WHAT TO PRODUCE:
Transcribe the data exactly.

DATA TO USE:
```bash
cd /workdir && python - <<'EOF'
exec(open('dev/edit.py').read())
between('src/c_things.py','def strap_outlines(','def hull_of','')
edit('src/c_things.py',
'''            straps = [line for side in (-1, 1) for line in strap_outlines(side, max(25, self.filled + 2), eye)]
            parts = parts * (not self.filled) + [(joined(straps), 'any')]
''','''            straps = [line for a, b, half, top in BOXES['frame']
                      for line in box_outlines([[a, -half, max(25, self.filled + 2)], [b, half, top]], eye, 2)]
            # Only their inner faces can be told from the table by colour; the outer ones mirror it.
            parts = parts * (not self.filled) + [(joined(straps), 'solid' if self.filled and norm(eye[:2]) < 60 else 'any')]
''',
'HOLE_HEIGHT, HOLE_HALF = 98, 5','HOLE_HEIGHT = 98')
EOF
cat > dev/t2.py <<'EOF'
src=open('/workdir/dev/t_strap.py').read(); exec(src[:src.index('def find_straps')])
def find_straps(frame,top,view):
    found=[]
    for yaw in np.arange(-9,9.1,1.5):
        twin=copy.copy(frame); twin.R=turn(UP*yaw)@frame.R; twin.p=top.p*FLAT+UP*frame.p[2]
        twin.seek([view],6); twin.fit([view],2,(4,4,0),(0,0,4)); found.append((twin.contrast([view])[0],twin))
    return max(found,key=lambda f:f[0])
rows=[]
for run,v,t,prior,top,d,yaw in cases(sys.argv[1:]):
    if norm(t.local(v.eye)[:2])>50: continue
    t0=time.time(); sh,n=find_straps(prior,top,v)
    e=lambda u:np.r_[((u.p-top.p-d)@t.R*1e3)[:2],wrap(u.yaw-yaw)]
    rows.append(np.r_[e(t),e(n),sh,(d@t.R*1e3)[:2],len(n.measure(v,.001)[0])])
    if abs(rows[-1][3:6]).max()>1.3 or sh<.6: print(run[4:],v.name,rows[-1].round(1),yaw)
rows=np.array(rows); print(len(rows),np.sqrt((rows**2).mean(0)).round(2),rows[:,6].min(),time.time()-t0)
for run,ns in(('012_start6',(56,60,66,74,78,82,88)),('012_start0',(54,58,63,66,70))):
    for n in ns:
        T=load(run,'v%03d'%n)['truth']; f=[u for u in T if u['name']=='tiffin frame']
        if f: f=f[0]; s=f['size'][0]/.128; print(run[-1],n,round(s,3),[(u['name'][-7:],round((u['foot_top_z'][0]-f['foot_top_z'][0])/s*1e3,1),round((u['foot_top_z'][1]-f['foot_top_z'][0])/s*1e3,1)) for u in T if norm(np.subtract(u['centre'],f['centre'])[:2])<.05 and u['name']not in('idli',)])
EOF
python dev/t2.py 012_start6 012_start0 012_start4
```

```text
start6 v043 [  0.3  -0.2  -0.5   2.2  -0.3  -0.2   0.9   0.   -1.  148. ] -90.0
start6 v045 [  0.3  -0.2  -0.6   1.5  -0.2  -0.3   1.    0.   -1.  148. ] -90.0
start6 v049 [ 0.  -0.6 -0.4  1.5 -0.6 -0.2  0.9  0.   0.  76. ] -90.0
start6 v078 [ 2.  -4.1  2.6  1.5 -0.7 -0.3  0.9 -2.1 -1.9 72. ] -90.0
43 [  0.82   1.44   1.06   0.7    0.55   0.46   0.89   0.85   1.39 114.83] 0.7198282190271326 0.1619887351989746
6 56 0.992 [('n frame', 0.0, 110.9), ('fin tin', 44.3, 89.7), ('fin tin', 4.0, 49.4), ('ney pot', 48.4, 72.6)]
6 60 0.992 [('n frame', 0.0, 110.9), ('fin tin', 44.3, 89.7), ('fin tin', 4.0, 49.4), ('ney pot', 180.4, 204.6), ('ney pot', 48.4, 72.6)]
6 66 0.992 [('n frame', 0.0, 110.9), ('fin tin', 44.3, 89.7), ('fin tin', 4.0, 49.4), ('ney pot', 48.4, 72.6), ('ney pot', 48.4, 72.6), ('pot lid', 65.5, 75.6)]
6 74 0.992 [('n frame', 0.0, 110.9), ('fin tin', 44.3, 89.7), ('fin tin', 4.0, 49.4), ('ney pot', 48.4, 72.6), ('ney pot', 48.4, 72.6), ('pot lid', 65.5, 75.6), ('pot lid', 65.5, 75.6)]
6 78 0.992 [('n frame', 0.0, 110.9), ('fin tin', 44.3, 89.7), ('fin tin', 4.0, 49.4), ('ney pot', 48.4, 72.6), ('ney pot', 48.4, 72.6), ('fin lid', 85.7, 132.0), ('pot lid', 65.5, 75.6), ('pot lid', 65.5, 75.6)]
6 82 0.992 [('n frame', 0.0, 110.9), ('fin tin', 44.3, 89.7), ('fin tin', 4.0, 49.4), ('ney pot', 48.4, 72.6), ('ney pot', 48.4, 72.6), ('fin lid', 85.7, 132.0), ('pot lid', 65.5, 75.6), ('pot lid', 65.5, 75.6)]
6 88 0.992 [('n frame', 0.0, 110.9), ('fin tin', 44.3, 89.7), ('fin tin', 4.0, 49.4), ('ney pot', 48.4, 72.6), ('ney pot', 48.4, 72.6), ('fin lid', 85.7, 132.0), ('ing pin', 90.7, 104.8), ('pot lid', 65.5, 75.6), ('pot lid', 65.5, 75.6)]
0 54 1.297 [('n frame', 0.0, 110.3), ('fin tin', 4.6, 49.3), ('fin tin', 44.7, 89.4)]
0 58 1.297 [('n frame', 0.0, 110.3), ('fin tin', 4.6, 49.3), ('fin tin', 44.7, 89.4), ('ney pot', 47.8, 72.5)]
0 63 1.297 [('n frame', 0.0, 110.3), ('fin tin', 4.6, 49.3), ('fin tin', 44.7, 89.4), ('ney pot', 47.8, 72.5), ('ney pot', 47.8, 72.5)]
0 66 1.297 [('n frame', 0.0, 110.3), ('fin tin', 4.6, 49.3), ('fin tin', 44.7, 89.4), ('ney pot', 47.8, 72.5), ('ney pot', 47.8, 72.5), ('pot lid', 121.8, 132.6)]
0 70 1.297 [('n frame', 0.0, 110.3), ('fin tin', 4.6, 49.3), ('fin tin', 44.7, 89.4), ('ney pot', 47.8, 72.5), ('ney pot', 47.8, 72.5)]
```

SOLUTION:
```bash
cd /workdir && python - <<'EOF'
exec(open('dev/edit.py').read())
between('src/c_things.py','def strap_outlines(','def hull_of','')
edit('src/c_things.py',
'''            straps = [line for side in (-1, 1) for line in strap_outlines(side, max(25, self.filled + 2), eye)]
            parts = parts * (not self.filled) + [(joined(straps), 'any')]
''','''            straps = [line for a, b, half, top in BOXES['frame']
                      for line in box_outlines([[a, -half, max(25, self.filled + 2)], [b, half, top]], eye, 2)]
            # Only their inner faces can be told from the table by colour; the outer ones mirror it.
            parts = parts * (not self.filled) + [(joined(straps), 'solid' if self.filled and norm(eye[:2]) < 60 else 'any')]
''',
'HOLE_HEIGHT, HOLE_HALF = 98, 5','HOLE_HEIGHT = 98')
EOF
cat > dev/t2.py <<'EOF'
src=open('/workdir/dev/t_strap.py').read(); exec(src[:src.index('def find_straps')])
def find_straps(frame,top,view):
    found=[]
    for yaw in np.arange(-9,9.1,1.5):
        twin=copy.copy(frame); twin.R=turn(UP*yaw)@frame.R; twin.p=top.p*FLAT+UP*frame.p[2]
        twin.seek([view],6); twin.fit([view],2,(4,4,0),(0,0,4)); found.append((twin.contrast([view])[0],twin))
    return max(found,key=lambda f:f[0])
rows=[]
for run,v,t,prior,top,d,yaw in cases(sys.argv[1:]):
    if norm(t.local(v.eye)[:2])>50: continue
    t0=time.time(); sh,n=find_straps(prior,top,v)
    e=lambda u:np.r_[((u.p-top.p-d)@t.R*1e3)[:2],wrap(u.yaw-yaw)]
    rows.append(np.r_[e(t),e(n),sh,(d@t.R*1e3)[:2],len(n.measure(v,.001)[0])])
    if abs(rows[-1][3:6]).max()>1.3 or sh<.6: print(run[4:],v.name,rows[-1].round(1),yaw)
rows=np.array(rows); print(len(rows),np.sqrt((rows**2).mean(0)).round(2),rows[:,6].min(),time.time()-t0)
for run,ns in(('012_start6',(56,60,66,74,78,82,88)),('012_start0',(54,58,63,66,70))):
    for n in ns:
        T=load(run,'v%03d'%n)['truth']; f=[u for u in T if u['name']=='tiffin frame']
        if f: f=f[0]; s=f['size'][0]/.128; print(run[-1],n,round(s,3),[(u['name'][-7:],round((u['foot_top_z'][0]-f['foot_top_z'][0])/s*1e3,1),round((u['foot_top_z'][1]-f['foot_top_z'][0])/s*1e3,1)) for u in T if norm(np.subtract(u['centre'],f['centre'])[:2])<.05 and u['name']not in('idli',)])
EOF
python dev/t2.py 012_start6 012_start0 012_start4
```

```text
start6 v043 [  0.3  -0.2  -0.5   2.2  -0.3  -0.2   0.9   0.   -1.  148. ] -90.0
start6 v045 [  0.3  -0.2  -0.6   1.5  -0.2  -0.3   1.    0.   -1.  148. ] -90.0
start6 v049 [ 0.  -0.6 -0.4  1.5 -0.6 -0.2  0.9  0.   0.  76. ] -90.0
start6 v078 [ 2.  -4.1  2.6  1.5 -0.7 -0.3  0.9 -2.1 -1.9 72. ] -90.0
43 [  0.82   1.44   1.06   0.7    0.55   0.46   0.89   0.85   1.39 114.83] 0.7198282190271326 0.1619887351989746
6 56 0.992 [('n frame', 0.0, 110.9), ('fin tin', 44.3, 89.7), ('fin tin', 4.0, 49.4), ('ney pot', 48.4, 72.6)]
6 60 0.992 [('n frame', 0.0, 110.9), ('fin tin', 44.3, 89.7), ('fin tin', 4.0, 49.4), ('ney pot', 180.4, 204.6), ('ney pot', 48.4, 72.6)]
6 66 0.992 [('n frame', 0.0, 110.9), ('fin tin', 44.3, 89.7), ('fin tin', 4.0, 49.4), ('ney pot', 48.4, 72.6), ('ney pot', 48.4, 72.6), ('pot lid', 65.5, 75.6)]
6 74 0.992 [('n frame', 0.0, 110.9), ('fin tin', 44.3, 89.7), ('fin tin', 4.0, 49.4), ('ney pot', 48.4, 72.6), ('ney pot', 48.4, 72.6), ('pot lid', 65.5, 75.6), ('pot lid', 65.5, 75.6)]
6 78 0.992 [('n frame', 0.0, 110.9), ('fin tin', 44.3, 89.7), ('fin tin', 4.0, 49.4), ('ney pot', 48.4, 72.6), ('ney pot', 48.4, 72.6), ('fin lid', 85.7, 132.0), ('pot lid', 65.5, 75.6), ('pot lid', 65.5, 75.6)]
6 82 0.992 [('n frame', 0.0, 110.9), ('fin tin', 44.3, 89.7), ('fin tin', 4.0, 49.4), ('ney pot', 48.4, 72.6), ('ney pot', 48.4, 72.6), ('fin lid', 85.7, 132.0), ('pot lid', 65.5, 75.6), ('pot lid', 65.5, 75.6)]
6 88 0.992 [('n frame', 0.0, 110.9), ('fin tin', 44.3, 89.7), ('fin tin', 4.0, 49.4), ('ney pot', 48.4, 72.6), ('ney pot', 48.4, 72.6), ('fin lid', 85.7, 132.0), ('ing pin', 90.7, 104.8), ('pot lid', 65.5, 75.6), ('pot lid', 65.5, 75.6)]
0 54 1.297 [('n frame', 0.0, 110.3), ('fin tin', 4.6, 49.3), ('fin tin', 44.7, 89.4)]
0 58 1.297 [('n frame', 0.0, 110.3), ('fin tin', 4.6, 49.3), ('fin tin', 44.7, 89.4), ('ney pot', 47.8, 72.5)]
0 63 1.297 [('n frame', 0.0, 110.3), ('fin tin', 4.6, 49.3), ('fin tin', 44.7, 89.4), ('ney pot', 47.8, 72.5), ('ney pot', 47.8, 72.5)]
0 66 1.297 [('n frame', 0.0, 110.3), ('fin tin', 4.6, 49.3), ('fin tin', 44.7, 89.4), ('ney pot', 47.8, 72.5), ('ney pot', 47.8, 72.5), ('pot lid', 121.8, 132.6)]
0 70 1.297 [('n frame', 0.0, 110.3), ('fin tin', 4.6, 49.3), ('fin tin', 44.7, 89.4), ('ney pot', 47.8, 72.5), ('ney pot', 47.8, 72.5)]
```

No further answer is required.